Anak seemed to be fighting for his self-control; to find it difficult to speak calmly. Palfrey’s arrival had shaken them down to the very foundations of their belief in themselves. Nothing was the same as it had been – and belatedly Banister began to realise why.
Palfrey had known where to come; and if Palfrey knew, so did others.
“How did you find out how to get here?” Anak went on brusquely.
“We followed Morris-Jones,” Palfrey said. “You ought to know—”
“That was impossible.”
“Oh, no,” Palfrey protested. “Nothing is impossible, you ought to know that. You also ought to know—”
“Palfrey,” Anak said harshly, “we have perfected practically every form of human behaviour, the good and the bad. You once thought that you would be able to persuade Rita to speak, by torture or torment. You know nothing about the methods we can use, if necessary. We don’t like using them, but—”
Palfrey said gently: “So you don’t like using them.”
That was all. He didn’t even sneer – and yet the words were one great sneer, might almost have been a whip slashing across Anak’s face.
Banister found himself thinking, praying: “Don’t upset him for the sake of it, Sap, don’t anger him.”
“But we shall use them,” Anak repeated.
“Oh, I’m sure,” said Palfrey. He took a cigarette-case out of his pocket, a swift movement which brought the two guards forward, as if they were touched with fear because this was something which they could not understand. He lit a cigarette. “All the same, I followed Morris-Jones, by instruments. We took bearings, and discovered precisely where he landed. So I came to see what was going on.” He drew lightly on the cigarette, then glanced at the glowing tip. “The ‘plane I came in was guided by remote control. I didn’t fly it, there were no other passengers and no other crew. You didn’t really do much damage. Now that we have bearings and are quite sure where you are, we could blast this place to smithereens.” He smiled. “Remote control war-heads and rockets, all that kind of thing. Even an atom bomb.” He kept smiling, but there was no humour in his eyes, they were as cool and calm and deadly as Anak’s. “You might stand up to ordinary bombardment, but you couldn’t withstand the atom bomb, could you?”

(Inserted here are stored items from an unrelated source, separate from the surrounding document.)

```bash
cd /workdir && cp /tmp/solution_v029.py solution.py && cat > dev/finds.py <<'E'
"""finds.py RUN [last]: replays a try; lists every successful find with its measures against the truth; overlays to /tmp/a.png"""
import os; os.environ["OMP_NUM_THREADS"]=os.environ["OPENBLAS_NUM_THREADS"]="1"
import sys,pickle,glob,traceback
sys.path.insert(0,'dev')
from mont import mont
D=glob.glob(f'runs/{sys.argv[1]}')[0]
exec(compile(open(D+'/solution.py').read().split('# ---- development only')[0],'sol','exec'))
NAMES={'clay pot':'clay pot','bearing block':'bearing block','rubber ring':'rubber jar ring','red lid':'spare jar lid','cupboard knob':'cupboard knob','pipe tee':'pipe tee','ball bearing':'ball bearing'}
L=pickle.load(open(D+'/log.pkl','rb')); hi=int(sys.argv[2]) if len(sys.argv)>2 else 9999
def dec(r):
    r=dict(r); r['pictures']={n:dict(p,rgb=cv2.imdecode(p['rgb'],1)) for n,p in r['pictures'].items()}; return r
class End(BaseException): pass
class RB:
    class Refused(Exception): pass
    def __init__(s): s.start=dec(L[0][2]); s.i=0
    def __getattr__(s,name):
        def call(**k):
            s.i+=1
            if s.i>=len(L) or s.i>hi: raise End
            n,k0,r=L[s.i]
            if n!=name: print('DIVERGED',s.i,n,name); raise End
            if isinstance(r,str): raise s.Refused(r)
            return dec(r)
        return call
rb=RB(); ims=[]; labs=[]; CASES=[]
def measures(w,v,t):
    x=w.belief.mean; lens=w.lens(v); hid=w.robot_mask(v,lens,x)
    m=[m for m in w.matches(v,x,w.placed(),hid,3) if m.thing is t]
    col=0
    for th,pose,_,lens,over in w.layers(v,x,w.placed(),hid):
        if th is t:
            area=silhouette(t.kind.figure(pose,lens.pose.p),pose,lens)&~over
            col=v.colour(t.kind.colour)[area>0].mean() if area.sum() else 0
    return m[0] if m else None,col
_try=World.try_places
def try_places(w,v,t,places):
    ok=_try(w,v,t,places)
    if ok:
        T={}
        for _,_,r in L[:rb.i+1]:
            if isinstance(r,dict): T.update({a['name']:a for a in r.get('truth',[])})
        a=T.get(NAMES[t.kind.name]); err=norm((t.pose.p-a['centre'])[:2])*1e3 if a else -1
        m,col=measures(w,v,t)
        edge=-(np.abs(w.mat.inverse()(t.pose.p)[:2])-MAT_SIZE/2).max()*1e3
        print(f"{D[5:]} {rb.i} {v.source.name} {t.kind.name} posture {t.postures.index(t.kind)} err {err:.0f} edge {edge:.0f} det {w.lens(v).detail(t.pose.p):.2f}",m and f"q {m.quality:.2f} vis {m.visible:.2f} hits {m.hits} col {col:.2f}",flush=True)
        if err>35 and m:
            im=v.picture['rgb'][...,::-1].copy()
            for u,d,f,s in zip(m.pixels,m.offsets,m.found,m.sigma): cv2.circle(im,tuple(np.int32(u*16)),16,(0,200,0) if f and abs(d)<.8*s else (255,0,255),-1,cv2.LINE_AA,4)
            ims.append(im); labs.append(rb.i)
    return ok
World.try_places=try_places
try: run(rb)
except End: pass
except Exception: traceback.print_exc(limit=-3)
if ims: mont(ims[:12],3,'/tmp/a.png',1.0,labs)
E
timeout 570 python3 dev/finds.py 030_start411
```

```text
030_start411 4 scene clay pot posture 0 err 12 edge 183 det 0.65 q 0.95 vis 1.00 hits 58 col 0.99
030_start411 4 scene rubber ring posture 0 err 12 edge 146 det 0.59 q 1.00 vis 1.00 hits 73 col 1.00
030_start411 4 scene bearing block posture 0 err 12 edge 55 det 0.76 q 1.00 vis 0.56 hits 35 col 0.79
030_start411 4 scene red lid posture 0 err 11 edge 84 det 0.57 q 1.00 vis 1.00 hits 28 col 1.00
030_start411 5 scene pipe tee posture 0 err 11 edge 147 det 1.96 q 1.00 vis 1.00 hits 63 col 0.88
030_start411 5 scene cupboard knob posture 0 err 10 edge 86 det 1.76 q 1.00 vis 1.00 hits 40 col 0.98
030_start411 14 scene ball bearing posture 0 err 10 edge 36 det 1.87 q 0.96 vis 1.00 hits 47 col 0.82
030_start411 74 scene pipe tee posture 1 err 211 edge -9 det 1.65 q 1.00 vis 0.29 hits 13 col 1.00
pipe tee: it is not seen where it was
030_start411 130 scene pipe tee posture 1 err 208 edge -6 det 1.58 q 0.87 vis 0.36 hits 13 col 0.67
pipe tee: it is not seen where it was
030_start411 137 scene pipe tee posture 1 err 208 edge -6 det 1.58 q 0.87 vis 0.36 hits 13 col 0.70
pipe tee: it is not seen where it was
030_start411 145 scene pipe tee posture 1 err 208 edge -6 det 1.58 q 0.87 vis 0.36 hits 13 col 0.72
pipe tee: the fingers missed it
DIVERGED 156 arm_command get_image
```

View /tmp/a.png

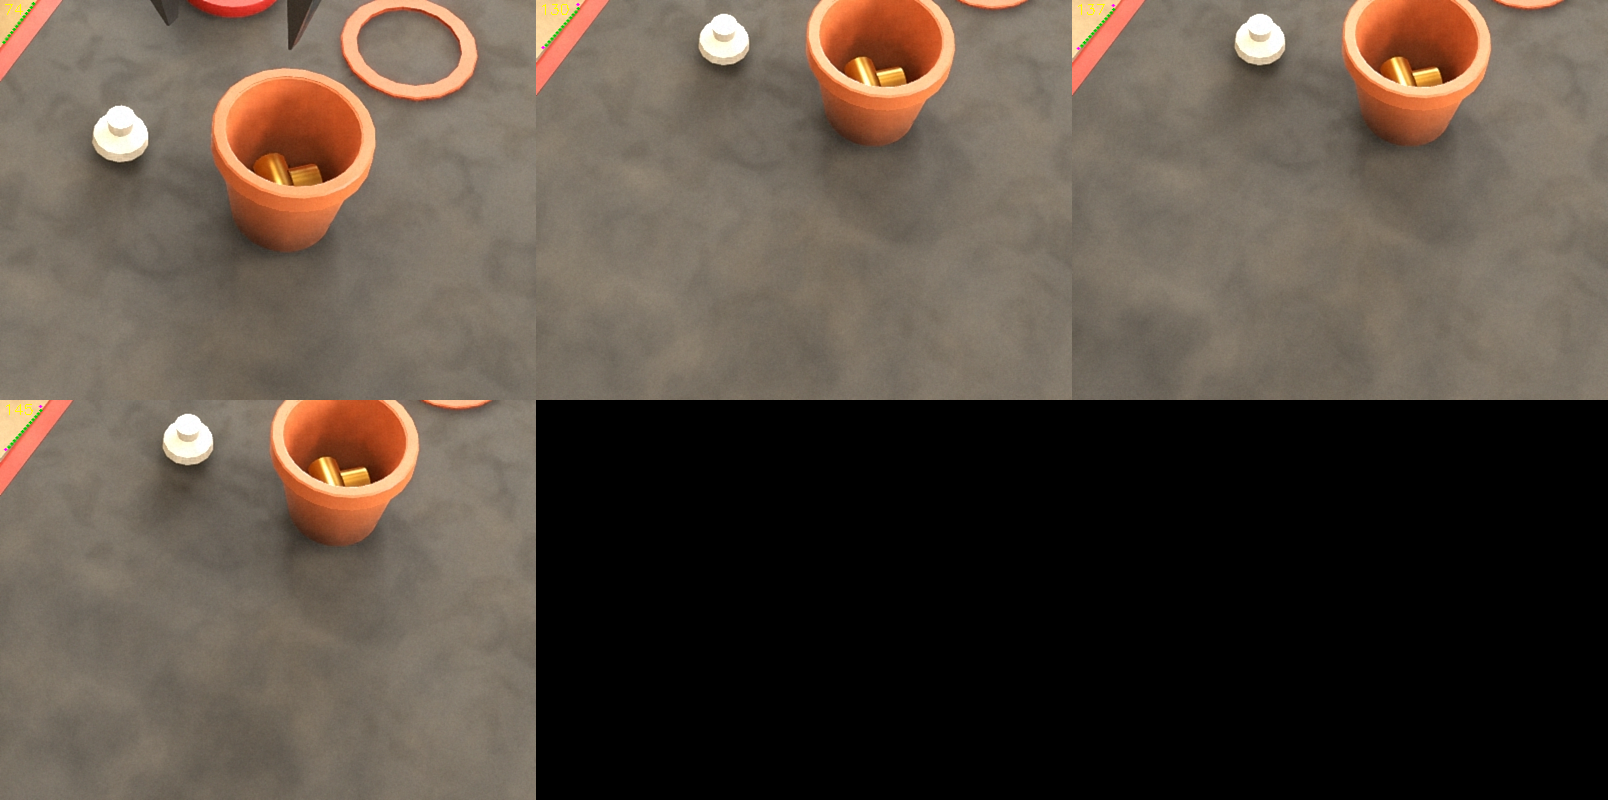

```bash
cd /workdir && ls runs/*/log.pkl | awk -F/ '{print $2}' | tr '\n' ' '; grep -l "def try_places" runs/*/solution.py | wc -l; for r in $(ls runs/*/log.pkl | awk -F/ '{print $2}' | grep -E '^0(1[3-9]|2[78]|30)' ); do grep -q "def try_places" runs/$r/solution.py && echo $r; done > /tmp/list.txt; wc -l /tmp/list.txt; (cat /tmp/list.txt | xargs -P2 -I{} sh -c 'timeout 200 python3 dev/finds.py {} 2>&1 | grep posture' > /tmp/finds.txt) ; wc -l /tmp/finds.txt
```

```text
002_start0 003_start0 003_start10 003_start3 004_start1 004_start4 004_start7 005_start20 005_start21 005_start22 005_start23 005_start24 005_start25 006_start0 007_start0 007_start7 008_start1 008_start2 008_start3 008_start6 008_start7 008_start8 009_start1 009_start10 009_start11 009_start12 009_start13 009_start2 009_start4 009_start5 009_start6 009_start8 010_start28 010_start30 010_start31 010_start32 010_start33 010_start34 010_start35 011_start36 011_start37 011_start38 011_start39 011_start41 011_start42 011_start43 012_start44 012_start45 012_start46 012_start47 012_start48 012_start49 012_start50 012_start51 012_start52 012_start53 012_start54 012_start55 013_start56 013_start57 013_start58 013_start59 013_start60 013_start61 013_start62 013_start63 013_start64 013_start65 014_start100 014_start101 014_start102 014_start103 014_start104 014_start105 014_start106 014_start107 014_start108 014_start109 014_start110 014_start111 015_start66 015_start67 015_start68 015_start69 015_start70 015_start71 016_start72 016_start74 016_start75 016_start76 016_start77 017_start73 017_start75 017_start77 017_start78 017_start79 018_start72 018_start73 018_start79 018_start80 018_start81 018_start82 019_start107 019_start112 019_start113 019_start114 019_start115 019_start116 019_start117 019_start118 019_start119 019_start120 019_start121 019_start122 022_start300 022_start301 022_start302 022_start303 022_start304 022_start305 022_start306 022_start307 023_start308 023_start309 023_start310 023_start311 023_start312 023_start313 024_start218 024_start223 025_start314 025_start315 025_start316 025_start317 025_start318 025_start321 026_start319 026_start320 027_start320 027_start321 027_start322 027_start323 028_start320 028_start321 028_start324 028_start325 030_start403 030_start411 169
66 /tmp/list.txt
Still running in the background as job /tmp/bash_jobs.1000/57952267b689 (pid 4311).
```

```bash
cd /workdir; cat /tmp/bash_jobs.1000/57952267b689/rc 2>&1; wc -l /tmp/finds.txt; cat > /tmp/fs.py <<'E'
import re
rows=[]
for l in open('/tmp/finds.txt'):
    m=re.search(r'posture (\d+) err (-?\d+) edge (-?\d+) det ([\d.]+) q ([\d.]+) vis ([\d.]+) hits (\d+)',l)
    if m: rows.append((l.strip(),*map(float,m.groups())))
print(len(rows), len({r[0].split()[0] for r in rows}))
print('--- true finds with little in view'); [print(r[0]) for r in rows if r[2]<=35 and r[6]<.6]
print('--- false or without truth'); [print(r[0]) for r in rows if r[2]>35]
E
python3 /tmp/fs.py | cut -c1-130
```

Anak was very pale, his teeth clamped together; Banister was alarmed by the expression in his eyes.
Palfrey did not appear to be frightened.
“But we’re all civilised people, aren’t we?” he went on. “We don’t want to talk about blasting each other to pieces. We’ll have to talk terms. We—”
Anak raised his hands, and even Palfrey stopped, as if instinctively obeying a command. Anak stood up, slowly. In Rita’s eyes there sprang an expression almost of pleading, but in Klim’s it was nearer exultation.
“I shall not come to terms with you or with anyone down below, Palfrey. Before doing that I would wipe out your silly civilisation. It would be quite easy. Quite easy. You and your threats of atom bombs and hydrogen bombs which cost a fortune in money and in men’s time – what do they mean? We could destroy New York overnight without affecting anywhere outside – we could destroy Manhattan and leave Brooklyn intact; or destroy Westminster and leave the City of London unscathed. You don’t know what destructive weapons are down there, you’ve only just begun to use them.”
Palfrey didn’t speak.
Banister felt himself losing that glow of hope, giving up all thought that he might be able to fool, to defeat Anak.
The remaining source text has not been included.